Пенсионеры пытаются обменять положенные двести рублей, судорожно записывают номера очереди на завтра – на ладони. Это напомнило Зумруд кадры военного времени, которые она любила смотреть после того, как уложит спать Борю. Они давали ей силы: раз те люди выжили в страшной войне, значит и она выдержит в своей войне, которая по сравнению с той большой казалась ей детской игрой. И, словно читая её мысли, рядом запричитала дряхлая старушка.

– Я блокаду Ленинграда пережила, тогда мы тоже номера на ладони записывали, чтобы хлеб получить. А эту блокаду, чувствую, мне не пережить.

– Бабушка, а вам сколько поменять нужно? – спросила Зумруд.

– Мне пятьсот надо. Я на похороны себе копила. А пенсионерам можно только двести, а остальное по заявлению в горисполком. На всё про всё – три дня, а они ещё ни денег не привезли, ни комиссии при исполкоме не создали. Значит, и хоронить меня будут как собаку. Жила бедно, хотела умереть достойно. Но, видимо, не судьба.

– Бабушка, вы только не переживайте, всё будет хорошо. Не могут они так поступить с людьми. Обязательно вам ваши пятьсот рублей обменяют.

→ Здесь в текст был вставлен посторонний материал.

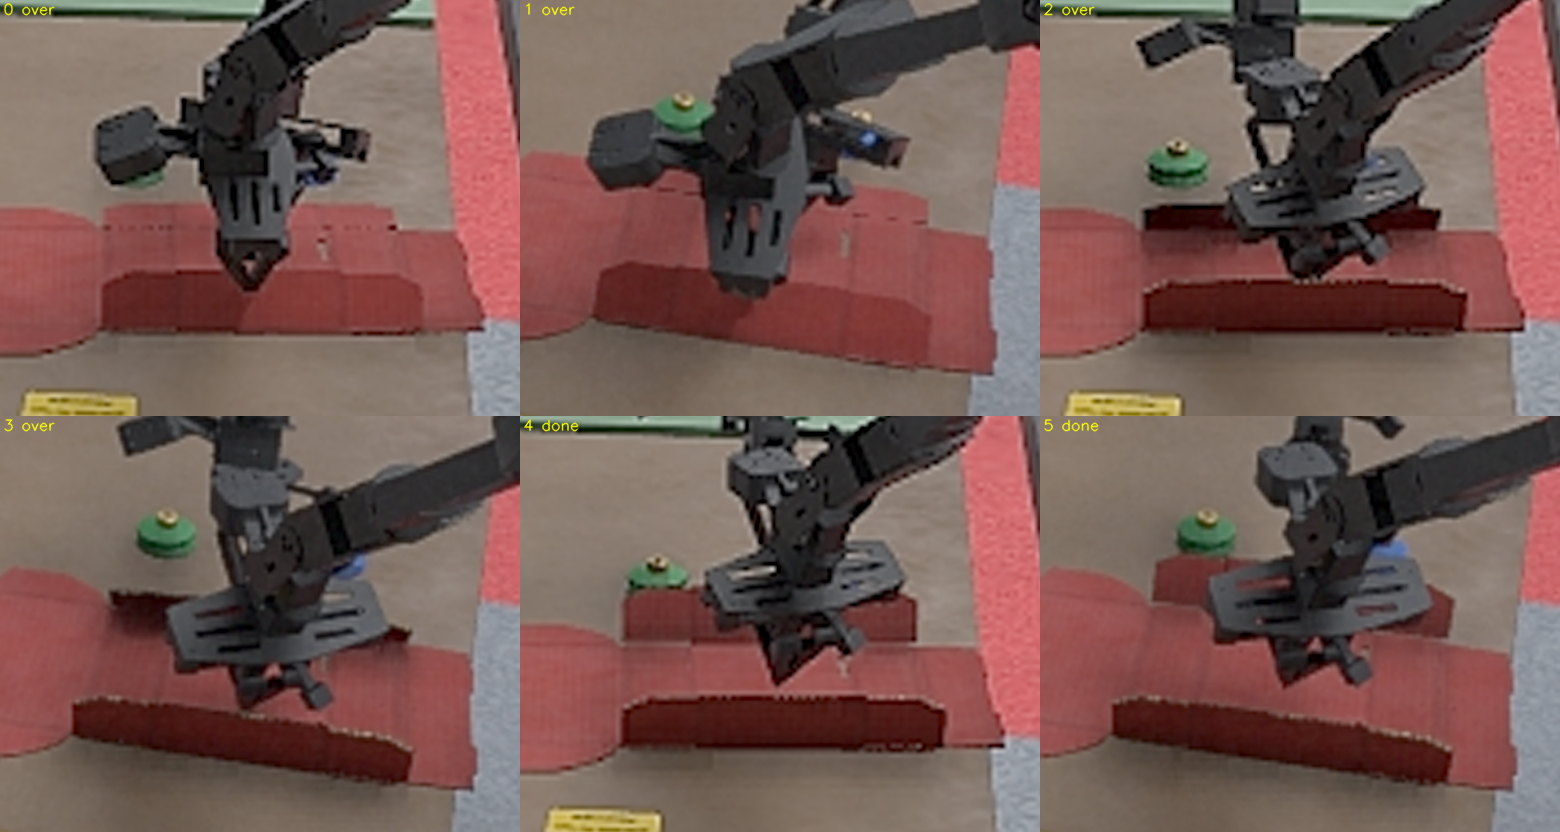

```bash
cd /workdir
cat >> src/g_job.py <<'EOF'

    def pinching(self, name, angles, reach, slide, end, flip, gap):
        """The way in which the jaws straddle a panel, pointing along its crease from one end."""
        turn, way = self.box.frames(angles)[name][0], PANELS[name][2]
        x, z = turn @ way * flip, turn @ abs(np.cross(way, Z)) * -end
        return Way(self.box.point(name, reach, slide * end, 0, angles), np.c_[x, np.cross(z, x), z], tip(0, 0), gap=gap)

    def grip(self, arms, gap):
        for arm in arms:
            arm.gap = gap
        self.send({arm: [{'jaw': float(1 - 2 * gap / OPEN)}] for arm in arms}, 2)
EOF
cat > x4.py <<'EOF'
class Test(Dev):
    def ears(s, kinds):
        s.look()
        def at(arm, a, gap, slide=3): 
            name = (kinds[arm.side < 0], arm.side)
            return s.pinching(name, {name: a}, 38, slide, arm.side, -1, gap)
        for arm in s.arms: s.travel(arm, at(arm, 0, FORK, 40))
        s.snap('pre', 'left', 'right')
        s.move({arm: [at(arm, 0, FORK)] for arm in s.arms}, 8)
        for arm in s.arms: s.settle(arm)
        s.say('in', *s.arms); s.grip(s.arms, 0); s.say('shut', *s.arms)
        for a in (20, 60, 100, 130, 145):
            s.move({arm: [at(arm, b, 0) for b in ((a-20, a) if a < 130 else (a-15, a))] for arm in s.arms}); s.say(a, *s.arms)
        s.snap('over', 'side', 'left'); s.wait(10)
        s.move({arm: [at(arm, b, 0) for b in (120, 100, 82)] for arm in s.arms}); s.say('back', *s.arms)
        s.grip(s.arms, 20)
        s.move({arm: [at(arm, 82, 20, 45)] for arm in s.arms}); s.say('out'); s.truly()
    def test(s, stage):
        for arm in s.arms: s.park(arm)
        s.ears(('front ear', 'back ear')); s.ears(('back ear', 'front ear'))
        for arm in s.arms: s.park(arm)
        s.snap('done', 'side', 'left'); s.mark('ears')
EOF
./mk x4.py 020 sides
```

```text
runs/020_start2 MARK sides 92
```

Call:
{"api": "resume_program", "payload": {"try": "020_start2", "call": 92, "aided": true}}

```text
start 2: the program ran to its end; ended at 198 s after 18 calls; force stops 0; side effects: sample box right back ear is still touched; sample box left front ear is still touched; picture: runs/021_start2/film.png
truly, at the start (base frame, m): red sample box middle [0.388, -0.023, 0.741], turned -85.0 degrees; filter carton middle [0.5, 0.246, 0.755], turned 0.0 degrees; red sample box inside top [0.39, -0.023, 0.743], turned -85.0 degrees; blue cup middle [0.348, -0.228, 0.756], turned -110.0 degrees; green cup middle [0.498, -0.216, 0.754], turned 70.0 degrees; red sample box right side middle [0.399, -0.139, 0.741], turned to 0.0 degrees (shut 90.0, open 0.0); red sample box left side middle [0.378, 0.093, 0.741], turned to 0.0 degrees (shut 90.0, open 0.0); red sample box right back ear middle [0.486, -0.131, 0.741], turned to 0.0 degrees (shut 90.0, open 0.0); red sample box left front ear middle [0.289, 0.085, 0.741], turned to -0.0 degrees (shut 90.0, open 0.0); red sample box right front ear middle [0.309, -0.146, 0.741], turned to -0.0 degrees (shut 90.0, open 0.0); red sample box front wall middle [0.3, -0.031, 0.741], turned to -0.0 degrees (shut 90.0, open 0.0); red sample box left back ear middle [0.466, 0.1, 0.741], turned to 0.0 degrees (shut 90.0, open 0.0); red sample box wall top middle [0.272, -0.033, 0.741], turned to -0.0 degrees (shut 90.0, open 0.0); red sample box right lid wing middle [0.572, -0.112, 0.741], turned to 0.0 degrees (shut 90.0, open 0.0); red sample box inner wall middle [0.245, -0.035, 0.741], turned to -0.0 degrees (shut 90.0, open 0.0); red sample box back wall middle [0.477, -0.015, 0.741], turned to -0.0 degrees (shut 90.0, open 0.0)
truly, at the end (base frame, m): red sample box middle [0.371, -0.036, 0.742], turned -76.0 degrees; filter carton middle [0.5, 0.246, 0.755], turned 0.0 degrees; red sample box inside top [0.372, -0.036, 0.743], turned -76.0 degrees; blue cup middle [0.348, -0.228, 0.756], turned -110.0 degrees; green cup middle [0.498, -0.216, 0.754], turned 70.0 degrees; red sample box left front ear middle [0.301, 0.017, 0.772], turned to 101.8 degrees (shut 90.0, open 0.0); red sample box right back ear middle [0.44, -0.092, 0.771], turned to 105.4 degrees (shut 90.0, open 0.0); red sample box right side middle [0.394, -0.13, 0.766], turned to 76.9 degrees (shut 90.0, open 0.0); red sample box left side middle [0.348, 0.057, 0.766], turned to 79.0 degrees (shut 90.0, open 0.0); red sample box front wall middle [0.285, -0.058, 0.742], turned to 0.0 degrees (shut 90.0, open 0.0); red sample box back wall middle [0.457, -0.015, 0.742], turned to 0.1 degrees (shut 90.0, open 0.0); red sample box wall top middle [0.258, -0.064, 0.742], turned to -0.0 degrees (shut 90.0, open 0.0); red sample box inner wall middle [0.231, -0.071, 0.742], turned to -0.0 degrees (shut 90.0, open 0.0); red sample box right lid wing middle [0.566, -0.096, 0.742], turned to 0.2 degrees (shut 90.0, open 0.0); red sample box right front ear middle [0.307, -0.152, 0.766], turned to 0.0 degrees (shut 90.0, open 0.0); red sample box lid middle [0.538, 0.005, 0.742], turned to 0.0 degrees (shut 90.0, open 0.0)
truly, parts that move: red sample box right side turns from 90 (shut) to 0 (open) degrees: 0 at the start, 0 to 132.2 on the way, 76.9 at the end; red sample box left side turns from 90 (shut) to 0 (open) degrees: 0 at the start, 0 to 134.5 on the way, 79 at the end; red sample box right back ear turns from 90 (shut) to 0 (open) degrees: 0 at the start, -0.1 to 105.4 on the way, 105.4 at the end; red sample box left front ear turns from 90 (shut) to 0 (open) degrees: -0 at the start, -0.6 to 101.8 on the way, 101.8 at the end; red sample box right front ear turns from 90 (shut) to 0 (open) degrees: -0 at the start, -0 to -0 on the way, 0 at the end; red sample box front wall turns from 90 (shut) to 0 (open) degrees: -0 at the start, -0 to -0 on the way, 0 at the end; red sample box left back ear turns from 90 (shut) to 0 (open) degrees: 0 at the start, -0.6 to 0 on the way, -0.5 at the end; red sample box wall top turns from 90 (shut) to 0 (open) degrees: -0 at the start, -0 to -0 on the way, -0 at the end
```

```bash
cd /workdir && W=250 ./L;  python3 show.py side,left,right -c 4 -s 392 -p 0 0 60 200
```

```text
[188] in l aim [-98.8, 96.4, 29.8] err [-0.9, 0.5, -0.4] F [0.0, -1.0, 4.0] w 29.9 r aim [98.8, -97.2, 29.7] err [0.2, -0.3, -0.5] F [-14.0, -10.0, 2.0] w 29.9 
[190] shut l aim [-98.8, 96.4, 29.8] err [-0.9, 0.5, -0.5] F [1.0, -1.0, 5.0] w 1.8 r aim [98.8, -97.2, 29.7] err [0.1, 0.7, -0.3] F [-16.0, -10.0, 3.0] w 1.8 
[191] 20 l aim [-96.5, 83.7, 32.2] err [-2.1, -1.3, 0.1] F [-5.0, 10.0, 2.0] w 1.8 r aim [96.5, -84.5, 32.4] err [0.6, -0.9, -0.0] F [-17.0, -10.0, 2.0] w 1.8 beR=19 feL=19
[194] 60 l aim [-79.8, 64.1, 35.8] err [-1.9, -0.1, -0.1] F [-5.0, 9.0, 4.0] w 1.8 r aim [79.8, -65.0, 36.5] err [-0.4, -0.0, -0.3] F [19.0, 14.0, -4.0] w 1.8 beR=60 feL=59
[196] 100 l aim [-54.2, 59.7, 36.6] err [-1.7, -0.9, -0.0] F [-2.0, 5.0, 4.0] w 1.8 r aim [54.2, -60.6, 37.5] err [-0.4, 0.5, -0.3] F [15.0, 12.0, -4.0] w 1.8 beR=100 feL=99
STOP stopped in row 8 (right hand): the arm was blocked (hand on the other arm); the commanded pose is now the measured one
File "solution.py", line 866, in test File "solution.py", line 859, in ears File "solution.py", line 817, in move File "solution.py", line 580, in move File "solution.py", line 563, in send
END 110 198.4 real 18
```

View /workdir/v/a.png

– Они – не могут? Они ещё как могут. Ну да ладно. Я, русский человек, всю жизнь патриоткой была, сначала комсомолкой, потом членом партии, коммунисткой. И что в итоге? Стою как попрошайка, с цифрой на ладони, и молю вернуть мне мои жалкие пятьсот рублей. Для чего жила, спрашивается? Для чего всю жизнь спину гнула? Ни на лекарства, ни на достойную старость денег нет. Всё время уходит на очереди. То за хлебом, то за солью. А сейчас и стояние в очереди не помогает. Пустота вокруг. Ни молока, ни мяса, ни хлеба. Куда весь хлеб уходит? Ведь вокруг же пшеничные поля, кукурузные поля. Была бы помоложе, пошла бы работать. А сейчас что уже? Сейчас только ждать осталось, когда Господь наш Иисус меня к себе призовёт. Ты, дочка, верующая?

– Я? – Зумруд растерялась.

– Ты-ты, а кто же ещё? Я с тобой разговариваю. Ты нашей веры-то? Христианской?

– Я – еврейка, – честно ответила Зумруд.

– А-а-а, – бабушка сжала губы, – из этих-то? Ну это ничего, это поправимо. Пойди, раскайся, прими крещение, и всё будет хорошо. Нет другого Бога, кроме Христа. Спасёшься – не для этой жизни, так хоть для следующей.

– Нет, не пойду. – Зумруд почувствовала, как в голове летают назойливые мухи. – Мне и с моей верой хорошо. Я горжусь быть еврейкой.